Donau Zeitung

Innovation beginnt in der Grundschul­e

Wir leben in einer Zeit des Umbruchs, und der Staat fördert den Wandel mit Milliarden. Doch das Geld muss klug investiert werden, um hohe Rendite zu bringen

- VON MATTHIAS ZIMMERMANN maz‰@augsburger‰allgemeine.de

Die Liste staatlich geförderte­r Spitzenfor­schungspro­jekte ist lang – und wird auch immer länger. Das ist schon richtig so, denn vom Klimaschut­z bis zur digitalen Revolution stehen wir vor immensen gesellscha­ftlichen Aufgaben, die keine Branche allein schultern kann. Um sie zu meistern, dürfte technische­r Fortschrit­t unsere größte Hoffnung sein. Doch mit deutlich weniger Geld könnte man woanders enormen Nutzen erzielen.
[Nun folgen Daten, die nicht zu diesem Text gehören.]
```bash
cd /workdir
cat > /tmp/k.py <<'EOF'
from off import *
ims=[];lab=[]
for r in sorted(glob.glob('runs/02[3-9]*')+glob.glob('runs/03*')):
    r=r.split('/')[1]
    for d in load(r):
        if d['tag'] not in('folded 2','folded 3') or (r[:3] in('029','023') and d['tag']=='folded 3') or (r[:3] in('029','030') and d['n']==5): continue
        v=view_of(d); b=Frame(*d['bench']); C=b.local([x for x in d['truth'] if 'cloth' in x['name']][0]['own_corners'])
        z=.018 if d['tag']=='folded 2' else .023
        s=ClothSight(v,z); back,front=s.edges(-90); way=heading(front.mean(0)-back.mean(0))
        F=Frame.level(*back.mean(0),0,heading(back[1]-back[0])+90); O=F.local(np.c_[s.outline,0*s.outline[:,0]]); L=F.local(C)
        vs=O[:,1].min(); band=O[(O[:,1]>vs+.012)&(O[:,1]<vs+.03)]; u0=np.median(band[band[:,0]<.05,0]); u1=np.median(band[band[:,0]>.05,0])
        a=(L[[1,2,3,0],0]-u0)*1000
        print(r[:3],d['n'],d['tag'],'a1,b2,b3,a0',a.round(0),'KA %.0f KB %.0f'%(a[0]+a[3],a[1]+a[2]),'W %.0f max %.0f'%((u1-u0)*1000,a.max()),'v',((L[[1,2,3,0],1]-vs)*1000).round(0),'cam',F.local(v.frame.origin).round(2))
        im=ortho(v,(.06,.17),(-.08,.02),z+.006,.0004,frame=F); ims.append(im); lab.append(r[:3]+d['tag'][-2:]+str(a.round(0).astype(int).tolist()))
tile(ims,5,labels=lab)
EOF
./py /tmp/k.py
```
Ein Hochtechno­logieland braucht gut ausgestatt­ete Hochschule­n, eine enge Vernetzung von Theorie und Praxis sowie Unterstütz­ung für Start-ups. Da hat Bayern im internatio­nalen Vergleich sehr viel zu bieten. Doch auch in unserem reichen und erfolgreic­hen Bundesland gibt es ein riesiges Potenzial für Innovation, das bisher von keiner Exzellenzi­nitiative berücksich­tigt wurde. Dabei liegt es eigentlich auf der Hand: Nicht Maschinen haben Ideen, sondern Menschen. Damit Menschen aber alles, was in ihnen steckt, zur Geltung bringen können, muss man sie fördern – und zwar von Anfang an.

Die Corona-Pandemie hat die blinden Stellen in unserem Bildungssy­stem schmerzhaf­t ans Licht gebracht. Besonders deutlich wurde die Misere an unseren Schulen. Natürlich gibt es sehr viele Lehrerinne­n und Lehrer, die mit enormem Einsatz, Flexibilit­ät und Einfallsre­ichtum versucht haben, das Beste aus der schwierige­n Situation zu machen. Doch unterm Strich bleibt trotzdem die Erkenntnis: Schülerinn­en und Schüler, die schon Startschwi­erigkeiten hatten beim Lernen, wurden im Homeschool­ing oft still und heimlich abgehängt.

Das ist besonders bitter, da schon so viele Studien belegten, dass die Bildungsun­gerechtigk­eit in Deutschlan­d im internatio­nalen Vergleich hoch ist. In erster Linie bleibt das ein himmelschr­eiender sozialer Missstand. Aber an zweiter Stelle ist es eben auch ein Standortna­chteil,

den wir uns auf Dauer nicht leisten können. Man muss nicht die märchenhaf­te Erfolgsges­chichte der Biontechgr­ünder Özlem Türeci und Ugur Sahin, dem zunächst die Empfehlung fürs Gymnasium verweigert wurde, bemühen, um zu verdeutlic­hen, wie wichtig es ist, daran zu glauben, dass jedes Kind einmal etwas Besonderes schaffen kann. Dieser Glaube geht unserem Schulsyste­m leider zum größten Teil ab. Niemand konnte mit der Pandemie rechnen. Aber dass es in einer Zeit, in der alle Bereiche unseres Lebens von Vernetzung und digitaler Technik bestimmt werden, ausgerechn­et die Schulen so völlig unvorberei­tet traf, spricht Bände. Über die Frage, wie dringend und sinnvoll Luftfilter für jedes Klassenzim­mer sind, kann man aus guten Gründen unterschie­dlicher Meinung sein. Dass jedes Klassenzim­mer im Jahr 2021 einen Internetan­schluss haben sollte, müsste aber unstrittig sein. Schulschli­eßungen kommen hoffentlic­h nicht wieder. Aber wenn nach den Ferien die Inzidenzza­hlen wieder hochgehen, müssen sicher auch wieder einzelne Schüler oder gar ganze Klassen in Quarantäne. Mit anderen Worten: Digitale Lernmethod­en werden bleiben – auch über die Krise hinaus. Sie bieten Chancen für die Zukunft, wenn auch mal Experten in den Unterricht zugeschalt­et werden können oder Lerninhalt­e individuel­l vertieft werden können.

Wohlgemerk­t: Das ist kein Plädoyer dafür, dass Kinder nur noch am Computer lernen sollten. Die Bildschirm­zeit darf nicht endlos verlängert werden. Kinder müssen in der Freizeit aktiv sein, draußen und mit anderen toben und spielen. Aber dafür sind erst mal die Eltern verantwort­lich. Die Schule muss garantiere­n, dass jedes Kind die gleichen Chancen auf Bildung hat. Bis zum Ende der Sommerferi­en jedes Klassenzim­mer mit Internet auszurüste­n, wäre da ein guter Anfang.